EQUILIBRIO – «Una stagione è veramente lunga, dobbiamo restare tutti calmi e lavorare. Ci sono momenti difficili, è normale, magari giochiamo contro una squadra più forte, ci sono infortuni, problemi, ci sono tante cose. Quando vinciamo dobbiamo avere rispetto di tutti e lavorare per vincere ancora di più. Per me è importante restare stabili e fare la stagione fino alla fine, perché ci sono tante partite da giocare».
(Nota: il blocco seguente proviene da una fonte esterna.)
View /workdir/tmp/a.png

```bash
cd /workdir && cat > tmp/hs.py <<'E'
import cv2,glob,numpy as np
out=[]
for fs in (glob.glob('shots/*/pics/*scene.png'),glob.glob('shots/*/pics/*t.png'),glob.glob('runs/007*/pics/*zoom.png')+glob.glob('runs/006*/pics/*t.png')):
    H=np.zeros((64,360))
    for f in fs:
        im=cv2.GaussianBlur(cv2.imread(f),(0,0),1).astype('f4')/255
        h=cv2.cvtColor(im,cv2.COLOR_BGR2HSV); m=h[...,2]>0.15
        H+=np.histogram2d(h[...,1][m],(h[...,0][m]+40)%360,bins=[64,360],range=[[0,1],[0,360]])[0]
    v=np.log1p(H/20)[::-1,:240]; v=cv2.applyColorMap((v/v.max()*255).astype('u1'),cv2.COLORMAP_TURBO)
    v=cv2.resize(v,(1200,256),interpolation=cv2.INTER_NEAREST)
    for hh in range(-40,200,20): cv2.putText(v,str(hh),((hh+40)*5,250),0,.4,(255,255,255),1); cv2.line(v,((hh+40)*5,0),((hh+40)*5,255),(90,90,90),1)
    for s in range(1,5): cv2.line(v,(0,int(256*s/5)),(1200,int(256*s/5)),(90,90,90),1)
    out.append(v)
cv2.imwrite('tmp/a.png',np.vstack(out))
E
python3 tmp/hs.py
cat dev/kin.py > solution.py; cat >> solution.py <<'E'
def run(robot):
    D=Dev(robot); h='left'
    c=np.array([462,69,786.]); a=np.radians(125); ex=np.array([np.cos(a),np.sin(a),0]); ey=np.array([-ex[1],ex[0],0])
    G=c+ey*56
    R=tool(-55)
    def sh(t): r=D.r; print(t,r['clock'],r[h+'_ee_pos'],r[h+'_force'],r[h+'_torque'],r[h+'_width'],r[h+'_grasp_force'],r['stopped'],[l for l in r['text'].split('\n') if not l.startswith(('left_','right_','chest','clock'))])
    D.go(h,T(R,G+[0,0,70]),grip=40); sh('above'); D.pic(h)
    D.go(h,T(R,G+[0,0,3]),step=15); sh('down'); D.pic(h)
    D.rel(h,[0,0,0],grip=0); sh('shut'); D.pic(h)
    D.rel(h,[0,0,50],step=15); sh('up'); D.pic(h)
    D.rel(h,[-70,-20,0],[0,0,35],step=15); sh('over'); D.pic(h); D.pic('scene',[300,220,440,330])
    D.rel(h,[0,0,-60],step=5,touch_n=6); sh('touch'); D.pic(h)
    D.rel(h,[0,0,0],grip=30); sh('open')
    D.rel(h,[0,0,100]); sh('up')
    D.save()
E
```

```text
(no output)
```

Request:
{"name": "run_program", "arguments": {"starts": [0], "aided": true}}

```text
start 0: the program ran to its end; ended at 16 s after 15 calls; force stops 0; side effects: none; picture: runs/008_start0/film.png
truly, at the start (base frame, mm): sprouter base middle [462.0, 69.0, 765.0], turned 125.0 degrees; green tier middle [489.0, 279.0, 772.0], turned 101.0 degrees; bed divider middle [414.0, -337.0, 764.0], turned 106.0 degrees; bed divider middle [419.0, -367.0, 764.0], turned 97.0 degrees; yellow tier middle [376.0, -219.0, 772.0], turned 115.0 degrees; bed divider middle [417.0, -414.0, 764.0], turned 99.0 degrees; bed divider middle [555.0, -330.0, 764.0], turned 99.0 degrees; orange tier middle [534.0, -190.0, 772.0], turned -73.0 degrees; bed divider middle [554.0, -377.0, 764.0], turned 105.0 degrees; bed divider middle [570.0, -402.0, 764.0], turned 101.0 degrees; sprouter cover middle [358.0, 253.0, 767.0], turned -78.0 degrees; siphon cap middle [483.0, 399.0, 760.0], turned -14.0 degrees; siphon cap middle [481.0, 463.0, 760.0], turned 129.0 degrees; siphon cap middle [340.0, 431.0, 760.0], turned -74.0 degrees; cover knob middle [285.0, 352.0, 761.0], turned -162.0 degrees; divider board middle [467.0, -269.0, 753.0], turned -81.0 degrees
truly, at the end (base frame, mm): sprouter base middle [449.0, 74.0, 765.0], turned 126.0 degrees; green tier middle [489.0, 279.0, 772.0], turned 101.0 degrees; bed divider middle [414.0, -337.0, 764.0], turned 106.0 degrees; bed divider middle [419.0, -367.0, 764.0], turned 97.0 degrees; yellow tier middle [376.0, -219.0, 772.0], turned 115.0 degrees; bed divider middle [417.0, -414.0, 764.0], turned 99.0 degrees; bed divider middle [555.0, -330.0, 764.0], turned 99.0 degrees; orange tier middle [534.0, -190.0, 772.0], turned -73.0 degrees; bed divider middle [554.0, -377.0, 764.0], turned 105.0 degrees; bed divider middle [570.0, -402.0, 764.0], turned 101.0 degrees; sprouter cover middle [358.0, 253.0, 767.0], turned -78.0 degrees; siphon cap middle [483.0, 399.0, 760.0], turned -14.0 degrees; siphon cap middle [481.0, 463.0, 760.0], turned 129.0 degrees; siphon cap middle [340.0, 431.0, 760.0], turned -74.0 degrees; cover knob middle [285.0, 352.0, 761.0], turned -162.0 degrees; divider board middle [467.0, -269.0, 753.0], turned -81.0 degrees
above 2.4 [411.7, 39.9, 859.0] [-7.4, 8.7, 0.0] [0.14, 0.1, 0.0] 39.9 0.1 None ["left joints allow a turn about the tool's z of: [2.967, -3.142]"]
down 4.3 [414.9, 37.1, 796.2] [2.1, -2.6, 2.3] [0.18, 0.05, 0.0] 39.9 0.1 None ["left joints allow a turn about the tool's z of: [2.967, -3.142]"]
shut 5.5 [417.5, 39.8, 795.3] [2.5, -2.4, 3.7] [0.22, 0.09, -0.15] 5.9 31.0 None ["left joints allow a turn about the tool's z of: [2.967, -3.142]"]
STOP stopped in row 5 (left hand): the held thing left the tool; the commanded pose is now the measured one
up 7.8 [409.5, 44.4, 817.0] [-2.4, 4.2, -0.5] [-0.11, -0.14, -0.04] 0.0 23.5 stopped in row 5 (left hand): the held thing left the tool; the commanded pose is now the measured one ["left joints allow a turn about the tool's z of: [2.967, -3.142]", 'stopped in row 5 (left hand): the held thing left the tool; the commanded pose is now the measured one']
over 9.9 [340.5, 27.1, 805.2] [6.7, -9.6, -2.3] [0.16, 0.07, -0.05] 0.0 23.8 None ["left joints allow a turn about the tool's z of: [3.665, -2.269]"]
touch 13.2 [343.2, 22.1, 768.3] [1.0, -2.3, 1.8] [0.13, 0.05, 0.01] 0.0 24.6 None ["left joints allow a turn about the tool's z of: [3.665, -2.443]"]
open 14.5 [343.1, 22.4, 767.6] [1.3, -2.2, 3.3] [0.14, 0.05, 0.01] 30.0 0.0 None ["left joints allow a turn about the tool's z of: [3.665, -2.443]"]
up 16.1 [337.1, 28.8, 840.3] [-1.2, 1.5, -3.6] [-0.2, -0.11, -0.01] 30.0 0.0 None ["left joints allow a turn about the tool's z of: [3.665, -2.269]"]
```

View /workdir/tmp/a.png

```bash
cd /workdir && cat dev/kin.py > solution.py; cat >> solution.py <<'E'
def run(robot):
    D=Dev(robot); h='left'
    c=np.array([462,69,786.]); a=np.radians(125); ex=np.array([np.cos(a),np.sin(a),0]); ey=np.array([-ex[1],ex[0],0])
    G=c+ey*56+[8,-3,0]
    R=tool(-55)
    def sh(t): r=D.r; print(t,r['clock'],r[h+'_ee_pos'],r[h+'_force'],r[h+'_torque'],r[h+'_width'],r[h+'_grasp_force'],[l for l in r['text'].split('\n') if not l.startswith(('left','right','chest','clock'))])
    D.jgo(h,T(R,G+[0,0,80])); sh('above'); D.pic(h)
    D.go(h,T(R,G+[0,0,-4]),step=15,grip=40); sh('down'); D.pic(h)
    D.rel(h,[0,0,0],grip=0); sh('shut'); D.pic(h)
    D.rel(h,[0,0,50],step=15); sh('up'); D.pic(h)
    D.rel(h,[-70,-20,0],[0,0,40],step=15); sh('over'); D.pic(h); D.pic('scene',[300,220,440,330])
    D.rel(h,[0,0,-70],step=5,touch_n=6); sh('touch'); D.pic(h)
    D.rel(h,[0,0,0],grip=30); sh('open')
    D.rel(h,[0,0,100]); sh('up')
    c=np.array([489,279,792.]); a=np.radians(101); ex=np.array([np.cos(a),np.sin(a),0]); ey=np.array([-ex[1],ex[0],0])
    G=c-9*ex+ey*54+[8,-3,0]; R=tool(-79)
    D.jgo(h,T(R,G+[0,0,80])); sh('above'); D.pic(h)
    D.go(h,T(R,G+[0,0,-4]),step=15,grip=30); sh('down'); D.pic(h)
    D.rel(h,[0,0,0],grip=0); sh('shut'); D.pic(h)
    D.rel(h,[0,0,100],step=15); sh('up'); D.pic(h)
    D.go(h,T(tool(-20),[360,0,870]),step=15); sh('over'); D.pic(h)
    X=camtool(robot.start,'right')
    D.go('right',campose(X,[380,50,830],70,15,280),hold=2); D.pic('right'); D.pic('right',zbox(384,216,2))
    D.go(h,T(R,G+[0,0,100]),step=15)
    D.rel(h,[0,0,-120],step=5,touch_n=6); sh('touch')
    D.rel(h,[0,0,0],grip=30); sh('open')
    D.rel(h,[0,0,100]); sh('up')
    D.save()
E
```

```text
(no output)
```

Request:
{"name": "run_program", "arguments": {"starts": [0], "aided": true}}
FUTURO – «L’idea è di creare un gruppo di giocatori forti che lavorano su tre-quattro anni. Abbiamo bisogno dell’academy che porta giocatori giovani e italiani per aiutare la squadra, è molto importante. Un progetto si fa su due-tre-quattro anni, se facciamo una bella squadra, un bel gruppo, in due-tre anni vinciamo le cose. Adesso abbiamo cambiato tanto, magari il prossimo anno cambieremo due-tre giocatori, ma almeno avremo già la base della squadra che è importante. Vogliamo tutti vincere subito, ma ci vuole un piano per fare le cose bene e portare giocatori, un gruppo forte ogni anno».
PERSONE DA RINGRAZIARE – «Ci sono tante persone. Al Monaco abbiamo avuto tanti direttori, ho imparato lo scouting con Pecini e Luis Campos, loro sono più direttori scout. Ho imparato tanto anche con Antonio Cordon, direttore sportivo spagnolo. Mi ha fatto imparare che il club deve essere una famiglia, tutti insieme, tutti i dipartimenti collegati insieme. Tutti devono essere un po’ importanti nel gruppo. Questo mi ha fatto capire tante cose: se abbiamo il club insieme, possiamo fare tante cose. C’è ancora da lavorare».